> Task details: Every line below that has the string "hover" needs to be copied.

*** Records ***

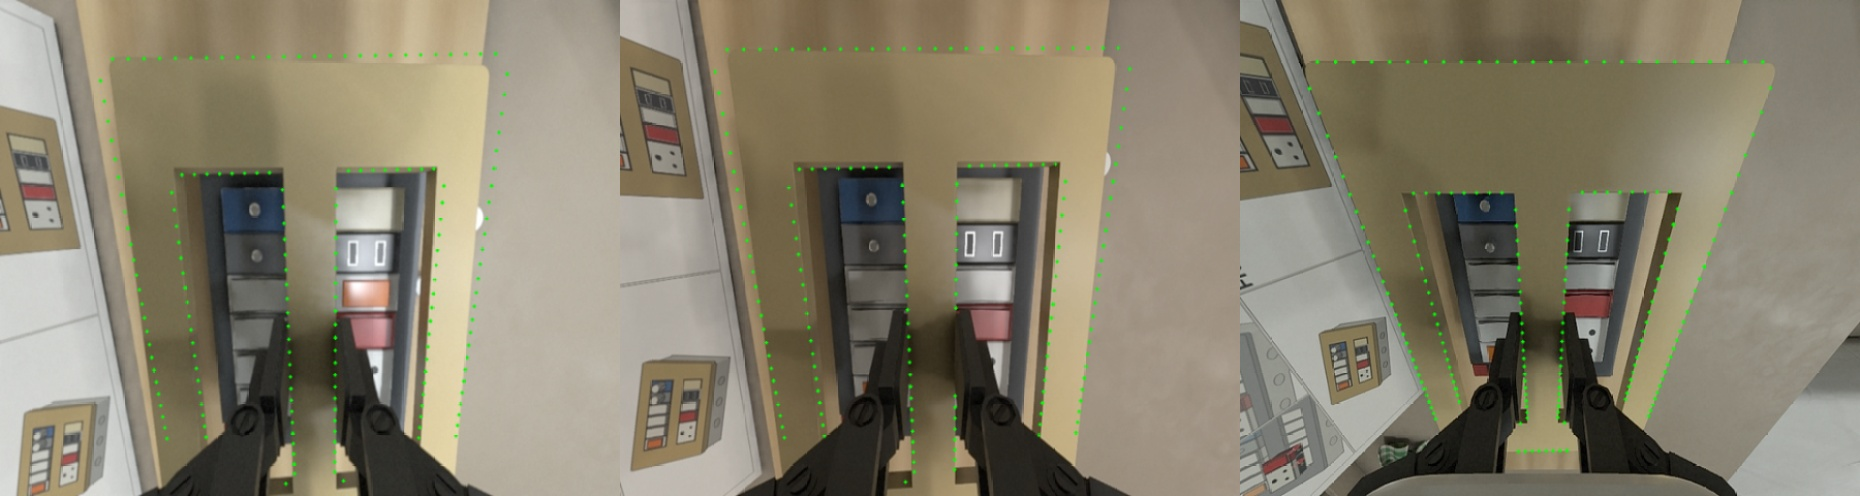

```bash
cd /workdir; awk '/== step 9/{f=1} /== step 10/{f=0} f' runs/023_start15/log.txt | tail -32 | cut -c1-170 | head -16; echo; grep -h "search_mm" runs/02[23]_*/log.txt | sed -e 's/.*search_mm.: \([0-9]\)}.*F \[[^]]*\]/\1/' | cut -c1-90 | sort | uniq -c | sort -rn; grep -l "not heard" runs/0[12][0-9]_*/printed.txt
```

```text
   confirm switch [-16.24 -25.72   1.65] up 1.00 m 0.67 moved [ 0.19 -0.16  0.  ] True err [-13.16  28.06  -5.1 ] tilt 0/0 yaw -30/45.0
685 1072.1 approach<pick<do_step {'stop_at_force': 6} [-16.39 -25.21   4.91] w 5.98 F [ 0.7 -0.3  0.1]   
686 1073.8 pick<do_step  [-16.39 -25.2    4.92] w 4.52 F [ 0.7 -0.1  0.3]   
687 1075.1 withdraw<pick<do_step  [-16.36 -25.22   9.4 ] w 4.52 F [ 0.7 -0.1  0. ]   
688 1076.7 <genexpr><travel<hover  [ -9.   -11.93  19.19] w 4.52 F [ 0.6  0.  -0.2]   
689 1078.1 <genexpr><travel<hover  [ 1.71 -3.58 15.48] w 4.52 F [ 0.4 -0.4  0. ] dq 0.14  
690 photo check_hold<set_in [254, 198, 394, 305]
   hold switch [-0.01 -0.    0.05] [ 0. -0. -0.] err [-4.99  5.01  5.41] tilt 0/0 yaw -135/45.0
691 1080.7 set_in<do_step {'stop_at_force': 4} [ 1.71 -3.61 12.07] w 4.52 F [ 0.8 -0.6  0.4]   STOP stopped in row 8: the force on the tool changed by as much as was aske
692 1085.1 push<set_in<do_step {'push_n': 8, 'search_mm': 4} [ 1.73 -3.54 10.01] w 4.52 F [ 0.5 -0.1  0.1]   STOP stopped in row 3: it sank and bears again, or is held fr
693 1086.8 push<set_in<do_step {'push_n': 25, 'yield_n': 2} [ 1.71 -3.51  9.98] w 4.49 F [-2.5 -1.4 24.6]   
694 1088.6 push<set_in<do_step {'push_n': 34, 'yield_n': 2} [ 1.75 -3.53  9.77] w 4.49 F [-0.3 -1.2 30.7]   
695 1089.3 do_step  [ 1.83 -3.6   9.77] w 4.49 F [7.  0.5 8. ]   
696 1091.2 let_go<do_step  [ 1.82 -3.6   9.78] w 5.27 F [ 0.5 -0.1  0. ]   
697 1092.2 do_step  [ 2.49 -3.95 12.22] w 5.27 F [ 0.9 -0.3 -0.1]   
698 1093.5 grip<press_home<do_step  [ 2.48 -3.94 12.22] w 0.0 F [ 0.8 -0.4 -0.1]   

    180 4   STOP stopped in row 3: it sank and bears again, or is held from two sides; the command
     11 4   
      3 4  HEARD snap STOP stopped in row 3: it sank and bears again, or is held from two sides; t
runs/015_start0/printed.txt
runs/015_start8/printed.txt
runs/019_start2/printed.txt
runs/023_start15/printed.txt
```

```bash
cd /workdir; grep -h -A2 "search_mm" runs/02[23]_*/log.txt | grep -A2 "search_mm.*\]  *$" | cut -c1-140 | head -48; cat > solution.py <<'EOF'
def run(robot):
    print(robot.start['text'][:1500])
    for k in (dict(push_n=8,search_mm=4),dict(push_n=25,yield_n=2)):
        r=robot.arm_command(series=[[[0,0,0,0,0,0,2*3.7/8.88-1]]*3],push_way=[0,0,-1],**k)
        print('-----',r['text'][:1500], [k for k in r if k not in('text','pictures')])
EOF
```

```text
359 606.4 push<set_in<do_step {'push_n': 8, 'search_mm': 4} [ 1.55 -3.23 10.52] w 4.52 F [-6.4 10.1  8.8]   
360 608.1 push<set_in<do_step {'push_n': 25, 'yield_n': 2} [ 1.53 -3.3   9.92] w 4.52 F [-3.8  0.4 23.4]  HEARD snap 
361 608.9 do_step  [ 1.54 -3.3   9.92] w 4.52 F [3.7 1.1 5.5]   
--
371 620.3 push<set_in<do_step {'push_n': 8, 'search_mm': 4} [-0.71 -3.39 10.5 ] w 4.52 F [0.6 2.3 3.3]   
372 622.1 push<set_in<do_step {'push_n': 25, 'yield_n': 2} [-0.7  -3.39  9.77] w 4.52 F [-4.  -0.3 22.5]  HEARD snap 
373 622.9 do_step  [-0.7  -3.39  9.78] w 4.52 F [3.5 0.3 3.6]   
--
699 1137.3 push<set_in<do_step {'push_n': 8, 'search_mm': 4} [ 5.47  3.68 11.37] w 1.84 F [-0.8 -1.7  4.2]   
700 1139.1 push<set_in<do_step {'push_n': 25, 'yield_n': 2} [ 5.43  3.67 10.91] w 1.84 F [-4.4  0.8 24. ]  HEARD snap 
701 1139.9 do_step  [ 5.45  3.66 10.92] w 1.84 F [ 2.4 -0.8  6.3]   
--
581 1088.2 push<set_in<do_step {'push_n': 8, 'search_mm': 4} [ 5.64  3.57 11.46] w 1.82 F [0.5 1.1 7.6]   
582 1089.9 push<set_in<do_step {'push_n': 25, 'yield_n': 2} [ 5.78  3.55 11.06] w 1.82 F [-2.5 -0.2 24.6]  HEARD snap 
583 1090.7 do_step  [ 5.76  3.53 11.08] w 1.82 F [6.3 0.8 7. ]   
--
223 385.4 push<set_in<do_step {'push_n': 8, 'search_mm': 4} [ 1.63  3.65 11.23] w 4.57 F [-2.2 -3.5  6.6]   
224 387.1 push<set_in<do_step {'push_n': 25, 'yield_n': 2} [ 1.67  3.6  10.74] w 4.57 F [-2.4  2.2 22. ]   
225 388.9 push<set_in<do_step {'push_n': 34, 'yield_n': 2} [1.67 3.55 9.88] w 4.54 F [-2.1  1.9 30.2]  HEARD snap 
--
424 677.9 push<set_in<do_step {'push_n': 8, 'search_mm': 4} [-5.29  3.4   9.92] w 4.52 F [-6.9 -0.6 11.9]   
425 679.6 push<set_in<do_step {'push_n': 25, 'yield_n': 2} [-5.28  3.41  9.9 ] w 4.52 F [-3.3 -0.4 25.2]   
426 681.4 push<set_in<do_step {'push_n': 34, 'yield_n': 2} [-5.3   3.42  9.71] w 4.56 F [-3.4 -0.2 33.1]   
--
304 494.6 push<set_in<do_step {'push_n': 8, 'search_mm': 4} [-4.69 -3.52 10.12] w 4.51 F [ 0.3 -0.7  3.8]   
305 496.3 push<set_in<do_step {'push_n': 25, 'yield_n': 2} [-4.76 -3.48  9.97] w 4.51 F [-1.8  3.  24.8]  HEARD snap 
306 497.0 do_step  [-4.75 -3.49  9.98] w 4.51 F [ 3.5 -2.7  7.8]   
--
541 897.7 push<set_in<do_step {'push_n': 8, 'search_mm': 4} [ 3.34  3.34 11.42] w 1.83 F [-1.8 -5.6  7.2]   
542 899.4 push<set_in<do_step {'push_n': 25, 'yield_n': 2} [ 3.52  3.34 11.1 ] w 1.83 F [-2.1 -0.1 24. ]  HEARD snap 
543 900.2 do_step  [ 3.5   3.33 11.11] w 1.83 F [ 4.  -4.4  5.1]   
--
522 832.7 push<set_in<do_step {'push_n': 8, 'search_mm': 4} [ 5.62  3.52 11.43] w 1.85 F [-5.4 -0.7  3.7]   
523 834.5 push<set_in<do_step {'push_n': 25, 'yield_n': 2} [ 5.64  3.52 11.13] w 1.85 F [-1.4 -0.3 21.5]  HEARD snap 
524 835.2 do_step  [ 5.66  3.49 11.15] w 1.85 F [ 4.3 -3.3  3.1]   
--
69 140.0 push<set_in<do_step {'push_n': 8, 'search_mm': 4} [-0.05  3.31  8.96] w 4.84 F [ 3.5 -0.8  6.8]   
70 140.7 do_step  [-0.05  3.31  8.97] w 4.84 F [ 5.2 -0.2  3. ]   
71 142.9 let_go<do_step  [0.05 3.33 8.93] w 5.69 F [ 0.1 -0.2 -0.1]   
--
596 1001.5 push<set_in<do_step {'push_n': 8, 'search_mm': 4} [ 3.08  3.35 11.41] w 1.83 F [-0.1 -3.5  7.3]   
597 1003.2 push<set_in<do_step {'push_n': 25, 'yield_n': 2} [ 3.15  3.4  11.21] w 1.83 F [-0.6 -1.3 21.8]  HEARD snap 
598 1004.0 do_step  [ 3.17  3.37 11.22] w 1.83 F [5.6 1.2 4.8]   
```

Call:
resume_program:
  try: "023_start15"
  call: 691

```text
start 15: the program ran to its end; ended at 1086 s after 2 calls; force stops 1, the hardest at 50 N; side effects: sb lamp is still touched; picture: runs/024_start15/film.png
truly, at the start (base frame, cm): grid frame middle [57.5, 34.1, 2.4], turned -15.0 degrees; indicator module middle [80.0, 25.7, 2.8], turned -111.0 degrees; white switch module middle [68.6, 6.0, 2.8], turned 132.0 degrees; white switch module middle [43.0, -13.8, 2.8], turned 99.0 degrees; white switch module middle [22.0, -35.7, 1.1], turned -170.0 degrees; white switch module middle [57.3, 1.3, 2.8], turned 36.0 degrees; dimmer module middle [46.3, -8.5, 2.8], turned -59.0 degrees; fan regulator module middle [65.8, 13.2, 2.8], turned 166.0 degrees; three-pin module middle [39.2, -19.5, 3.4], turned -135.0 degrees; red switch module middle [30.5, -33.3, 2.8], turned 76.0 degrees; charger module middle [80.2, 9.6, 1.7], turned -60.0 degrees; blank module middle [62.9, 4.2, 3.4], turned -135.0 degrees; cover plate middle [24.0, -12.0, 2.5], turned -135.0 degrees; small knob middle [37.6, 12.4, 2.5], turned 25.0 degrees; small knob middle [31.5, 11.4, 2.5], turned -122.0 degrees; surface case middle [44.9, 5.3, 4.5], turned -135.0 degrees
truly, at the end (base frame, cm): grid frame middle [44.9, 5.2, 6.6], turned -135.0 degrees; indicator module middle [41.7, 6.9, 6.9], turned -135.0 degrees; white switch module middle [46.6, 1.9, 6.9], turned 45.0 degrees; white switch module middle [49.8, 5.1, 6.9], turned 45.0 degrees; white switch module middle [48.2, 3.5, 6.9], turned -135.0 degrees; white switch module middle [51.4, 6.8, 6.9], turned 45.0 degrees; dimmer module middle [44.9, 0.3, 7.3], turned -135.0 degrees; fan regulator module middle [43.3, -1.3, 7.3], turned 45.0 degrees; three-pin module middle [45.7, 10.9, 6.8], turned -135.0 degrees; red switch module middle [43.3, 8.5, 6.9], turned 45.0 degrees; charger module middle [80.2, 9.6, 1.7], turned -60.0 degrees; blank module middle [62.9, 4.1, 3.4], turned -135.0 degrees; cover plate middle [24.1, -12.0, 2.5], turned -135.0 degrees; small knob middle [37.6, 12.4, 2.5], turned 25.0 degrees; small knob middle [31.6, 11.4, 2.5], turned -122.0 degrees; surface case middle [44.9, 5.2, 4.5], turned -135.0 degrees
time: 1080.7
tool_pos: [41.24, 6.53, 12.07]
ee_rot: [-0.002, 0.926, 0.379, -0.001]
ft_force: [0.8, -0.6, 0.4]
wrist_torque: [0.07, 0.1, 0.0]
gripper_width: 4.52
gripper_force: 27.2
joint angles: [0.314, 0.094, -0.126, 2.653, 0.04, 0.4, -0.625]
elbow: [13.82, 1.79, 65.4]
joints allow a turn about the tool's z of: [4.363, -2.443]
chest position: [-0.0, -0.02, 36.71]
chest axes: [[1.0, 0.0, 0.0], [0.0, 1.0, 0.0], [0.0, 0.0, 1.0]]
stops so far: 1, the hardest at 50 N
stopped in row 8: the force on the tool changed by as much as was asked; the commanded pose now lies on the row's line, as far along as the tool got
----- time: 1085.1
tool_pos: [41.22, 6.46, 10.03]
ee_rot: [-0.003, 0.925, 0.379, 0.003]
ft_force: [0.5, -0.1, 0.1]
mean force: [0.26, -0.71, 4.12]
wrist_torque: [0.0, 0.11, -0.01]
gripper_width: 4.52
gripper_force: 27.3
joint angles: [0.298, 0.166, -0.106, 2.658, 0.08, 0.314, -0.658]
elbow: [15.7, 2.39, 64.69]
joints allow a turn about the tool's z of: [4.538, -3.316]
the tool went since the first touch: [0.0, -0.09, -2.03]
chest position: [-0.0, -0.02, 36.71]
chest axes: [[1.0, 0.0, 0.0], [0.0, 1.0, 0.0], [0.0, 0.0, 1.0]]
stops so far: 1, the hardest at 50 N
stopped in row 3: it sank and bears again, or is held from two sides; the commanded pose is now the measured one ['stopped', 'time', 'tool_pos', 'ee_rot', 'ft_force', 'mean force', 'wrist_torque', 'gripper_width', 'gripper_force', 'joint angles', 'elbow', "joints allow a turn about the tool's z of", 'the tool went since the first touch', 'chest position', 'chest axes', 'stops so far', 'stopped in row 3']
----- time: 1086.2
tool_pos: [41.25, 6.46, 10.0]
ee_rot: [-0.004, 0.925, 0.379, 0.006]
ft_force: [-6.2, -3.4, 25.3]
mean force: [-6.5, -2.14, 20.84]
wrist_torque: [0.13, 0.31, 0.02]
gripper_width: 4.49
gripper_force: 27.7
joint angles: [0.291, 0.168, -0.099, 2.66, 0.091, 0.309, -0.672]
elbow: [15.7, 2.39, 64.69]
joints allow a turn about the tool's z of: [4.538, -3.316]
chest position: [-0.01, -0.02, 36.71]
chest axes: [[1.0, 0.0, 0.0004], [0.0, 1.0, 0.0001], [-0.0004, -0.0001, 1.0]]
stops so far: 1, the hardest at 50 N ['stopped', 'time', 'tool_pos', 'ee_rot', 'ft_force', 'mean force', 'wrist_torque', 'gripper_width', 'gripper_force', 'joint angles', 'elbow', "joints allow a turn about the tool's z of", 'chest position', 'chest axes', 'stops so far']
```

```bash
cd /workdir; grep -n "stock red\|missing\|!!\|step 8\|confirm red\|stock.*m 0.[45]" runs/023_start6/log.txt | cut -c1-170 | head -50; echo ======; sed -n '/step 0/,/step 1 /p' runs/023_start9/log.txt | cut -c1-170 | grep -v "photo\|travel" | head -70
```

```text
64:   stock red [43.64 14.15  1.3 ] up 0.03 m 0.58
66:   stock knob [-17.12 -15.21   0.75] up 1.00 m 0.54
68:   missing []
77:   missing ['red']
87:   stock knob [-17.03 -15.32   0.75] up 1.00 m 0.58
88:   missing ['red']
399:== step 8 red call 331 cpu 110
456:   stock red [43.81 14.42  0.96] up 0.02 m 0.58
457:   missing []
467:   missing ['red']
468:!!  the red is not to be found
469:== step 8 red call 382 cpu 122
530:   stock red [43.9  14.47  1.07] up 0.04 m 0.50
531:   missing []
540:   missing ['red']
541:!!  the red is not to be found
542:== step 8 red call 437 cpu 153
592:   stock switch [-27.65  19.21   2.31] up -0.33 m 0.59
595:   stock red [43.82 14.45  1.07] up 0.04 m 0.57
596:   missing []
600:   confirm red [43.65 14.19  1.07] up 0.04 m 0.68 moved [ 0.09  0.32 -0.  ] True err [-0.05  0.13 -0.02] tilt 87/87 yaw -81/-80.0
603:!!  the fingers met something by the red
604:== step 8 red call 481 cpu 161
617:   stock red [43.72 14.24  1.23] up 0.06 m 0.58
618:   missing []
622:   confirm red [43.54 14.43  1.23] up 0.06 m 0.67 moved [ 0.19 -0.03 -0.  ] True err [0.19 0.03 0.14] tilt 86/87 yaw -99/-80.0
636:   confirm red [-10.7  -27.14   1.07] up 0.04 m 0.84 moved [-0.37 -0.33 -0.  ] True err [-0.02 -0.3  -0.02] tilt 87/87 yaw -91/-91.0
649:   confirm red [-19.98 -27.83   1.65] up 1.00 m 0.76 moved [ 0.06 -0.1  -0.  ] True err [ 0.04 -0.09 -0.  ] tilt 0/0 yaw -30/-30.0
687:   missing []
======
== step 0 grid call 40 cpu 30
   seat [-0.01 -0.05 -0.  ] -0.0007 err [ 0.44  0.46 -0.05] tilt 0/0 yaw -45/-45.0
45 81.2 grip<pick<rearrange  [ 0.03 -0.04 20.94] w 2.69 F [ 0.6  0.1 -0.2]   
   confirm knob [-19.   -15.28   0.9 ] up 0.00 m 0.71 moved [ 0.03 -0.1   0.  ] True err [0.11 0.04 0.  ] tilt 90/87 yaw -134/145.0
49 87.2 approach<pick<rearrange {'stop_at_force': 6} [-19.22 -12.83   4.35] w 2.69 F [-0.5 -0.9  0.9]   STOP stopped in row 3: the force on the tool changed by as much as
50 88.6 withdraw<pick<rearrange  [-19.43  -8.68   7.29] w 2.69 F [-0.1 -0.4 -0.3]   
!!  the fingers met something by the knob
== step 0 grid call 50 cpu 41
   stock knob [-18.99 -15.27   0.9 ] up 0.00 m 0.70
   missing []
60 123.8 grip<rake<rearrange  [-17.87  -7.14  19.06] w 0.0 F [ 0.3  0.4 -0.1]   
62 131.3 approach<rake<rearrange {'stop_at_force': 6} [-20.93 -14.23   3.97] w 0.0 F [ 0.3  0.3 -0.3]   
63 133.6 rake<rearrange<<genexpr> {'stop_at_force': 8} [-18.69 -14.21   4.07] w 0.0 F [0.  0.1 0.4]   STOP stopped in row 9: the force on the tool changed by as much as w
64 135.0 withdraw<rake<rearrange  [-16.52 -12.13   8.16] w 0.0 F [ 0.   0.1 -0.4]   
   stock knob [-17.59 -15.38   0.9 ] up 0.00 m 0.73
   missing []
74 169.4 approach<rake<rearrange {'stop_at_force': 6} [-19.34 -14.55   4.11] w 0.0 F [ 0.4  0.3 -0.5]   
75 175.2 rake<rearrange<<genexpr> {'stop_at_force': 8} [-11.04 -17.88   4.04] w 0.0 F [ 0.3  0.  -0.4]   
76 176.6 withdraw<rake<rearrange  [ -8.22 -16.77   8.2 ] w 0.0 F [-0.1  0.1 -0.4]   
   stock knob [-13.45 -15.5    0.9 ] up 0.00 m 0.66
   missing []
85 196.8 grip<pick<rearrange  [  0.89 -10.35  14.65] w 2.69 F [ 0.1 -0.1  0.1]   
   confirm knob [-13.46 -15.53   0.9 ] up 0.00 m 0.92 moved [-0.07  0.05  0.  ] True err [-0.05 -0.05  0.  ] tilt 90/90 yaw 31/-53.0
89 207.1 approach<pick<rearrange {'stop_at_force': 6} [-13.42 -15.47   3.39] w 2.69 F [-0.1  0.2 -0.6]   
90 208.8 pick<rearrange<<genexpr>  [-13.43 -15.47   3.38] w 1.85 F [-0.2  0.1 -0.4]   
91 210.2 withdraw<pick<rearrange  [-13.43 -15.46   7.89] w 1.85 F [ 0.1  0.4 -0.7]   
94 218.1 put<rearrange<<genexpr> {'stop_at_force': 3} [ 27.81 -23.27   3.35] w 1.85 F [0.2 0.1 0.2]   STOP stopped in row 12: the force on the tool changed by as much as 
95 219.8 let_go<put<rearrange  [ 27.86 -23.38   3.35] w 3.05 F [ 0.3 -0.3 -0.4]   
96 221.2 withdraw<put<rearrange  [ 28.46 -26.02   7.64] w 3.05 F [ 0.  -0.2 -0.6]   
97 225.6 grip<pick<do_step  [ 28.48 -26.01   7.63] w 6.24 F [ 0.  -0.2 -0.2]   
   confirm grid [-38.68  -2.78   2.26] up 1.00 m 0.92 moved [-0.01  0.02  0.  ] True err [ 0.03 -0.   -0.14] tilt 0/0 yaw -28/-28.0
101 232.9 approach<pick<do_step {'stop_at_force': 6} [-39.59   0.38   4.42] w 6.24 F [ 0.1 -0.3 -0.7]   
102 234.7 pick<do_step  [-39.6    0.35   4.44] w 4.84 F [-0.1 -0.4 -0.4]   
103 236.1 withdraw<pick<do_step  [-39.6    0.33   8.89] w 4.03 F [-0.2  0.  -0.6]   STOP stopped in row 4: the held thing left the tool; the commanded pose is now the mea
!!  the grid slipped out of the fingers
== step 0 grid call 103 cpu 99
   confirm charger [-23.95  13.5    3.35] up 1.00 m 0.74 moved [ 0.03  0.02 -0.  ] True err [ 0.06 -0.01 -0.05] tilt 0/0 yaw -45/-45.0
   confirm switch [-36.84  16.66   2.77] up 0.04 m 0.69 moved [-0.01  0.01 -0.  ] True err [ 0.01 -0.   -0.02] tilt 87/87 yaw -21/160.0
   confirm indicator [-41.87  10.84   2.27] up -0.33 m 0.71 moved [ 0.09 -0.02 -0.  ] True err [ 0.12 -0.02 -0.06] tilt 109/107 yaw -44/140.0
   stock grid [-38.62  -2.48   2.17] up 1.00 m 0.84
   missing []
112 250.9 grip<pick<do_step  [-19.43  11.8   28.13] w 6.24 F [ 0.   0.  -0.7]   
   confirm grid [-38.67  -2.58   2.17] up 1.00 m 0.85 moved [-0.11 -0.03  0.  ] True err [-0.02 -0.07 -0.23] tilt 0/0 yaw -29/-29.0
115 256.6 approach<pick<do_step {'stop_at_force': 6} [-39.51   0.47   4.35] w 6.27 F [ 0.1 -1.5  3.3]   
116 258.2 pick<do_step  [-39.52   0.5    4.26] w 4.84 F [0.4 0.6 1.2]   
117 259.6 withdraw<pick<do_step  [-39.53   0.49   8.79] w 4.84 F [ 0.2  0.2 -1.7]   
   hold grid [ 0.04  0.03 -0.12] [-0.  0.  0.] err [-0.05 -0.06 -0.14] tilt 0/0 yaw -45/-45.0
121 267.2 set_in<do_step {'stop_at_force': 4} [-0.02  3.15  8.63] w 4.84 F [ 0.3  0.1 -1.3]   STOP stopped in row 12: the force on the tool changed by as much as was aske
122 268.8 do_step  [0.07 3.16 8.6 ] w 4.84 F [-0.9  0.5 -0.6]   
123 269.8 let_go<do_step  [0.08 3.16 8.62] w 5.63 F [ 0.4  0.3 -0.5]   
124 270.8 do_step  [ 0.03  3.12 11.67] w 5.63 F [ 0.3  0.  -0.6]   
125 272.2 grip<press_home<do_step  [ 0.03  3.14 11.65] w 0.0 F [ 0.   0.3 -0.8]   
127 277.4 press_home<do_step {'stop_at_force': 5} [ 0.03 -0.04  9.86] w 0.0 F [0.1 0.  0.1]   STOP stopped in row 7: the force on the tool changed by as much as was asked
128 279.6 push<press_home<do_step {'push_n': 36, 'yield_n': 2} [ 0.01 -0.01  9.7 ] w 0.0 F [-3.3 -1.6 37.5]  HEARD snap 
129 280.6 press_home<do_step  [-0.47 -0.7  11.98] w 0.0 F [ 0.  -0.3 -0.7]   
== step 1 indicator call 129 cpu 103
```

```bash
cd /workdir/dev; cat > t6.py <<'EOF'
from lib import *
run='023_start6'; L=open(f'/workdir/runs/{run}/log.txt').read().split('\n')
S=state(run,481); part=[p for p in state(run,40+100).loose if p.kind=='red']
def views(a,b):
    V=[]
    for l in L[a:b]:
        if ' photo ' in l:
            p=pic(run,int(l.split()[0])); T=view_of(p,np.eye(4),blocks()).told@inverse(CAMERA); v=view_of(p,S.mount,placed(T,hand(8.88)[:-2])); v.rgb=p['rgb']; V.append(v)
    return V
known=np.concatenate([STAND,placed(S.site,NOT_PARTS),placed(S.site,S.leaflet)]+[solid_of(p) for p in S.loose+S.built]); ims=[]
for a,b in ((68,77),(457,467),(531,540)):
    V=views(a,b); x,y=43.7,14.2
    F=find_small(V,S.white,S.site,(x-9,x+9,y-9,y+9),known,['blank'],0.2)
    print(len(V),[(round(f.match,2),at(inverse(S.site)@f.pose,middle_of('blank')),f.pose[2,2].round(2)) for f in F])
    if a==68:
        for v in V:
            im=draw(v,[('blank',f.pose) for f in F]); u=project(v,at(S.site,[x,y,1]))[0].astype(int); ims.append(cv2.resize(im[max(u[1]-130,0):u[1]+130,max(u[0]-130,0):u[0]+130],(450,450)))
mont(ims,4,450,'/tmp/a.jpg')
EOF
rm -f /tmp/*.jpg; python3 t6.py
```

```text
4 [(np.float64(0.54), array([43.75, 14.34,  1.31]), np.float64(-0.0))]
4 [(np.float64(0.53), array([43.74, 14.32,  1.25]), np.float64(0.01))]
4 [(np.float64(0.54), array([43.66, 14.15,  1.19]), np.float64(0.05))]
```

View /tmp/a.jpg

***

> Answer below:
688 1076.7 <genexpr><travel<hover  [ -9.   -11.93  19.19] w 4.52 F [ 0.6  0.  -0.2]   
689 1078.1 <genexpr><travel<hover  [ 1.71 -3.58 15.48] w 4.52 F [ 0.4 -0.4  0. ] dq 0.14  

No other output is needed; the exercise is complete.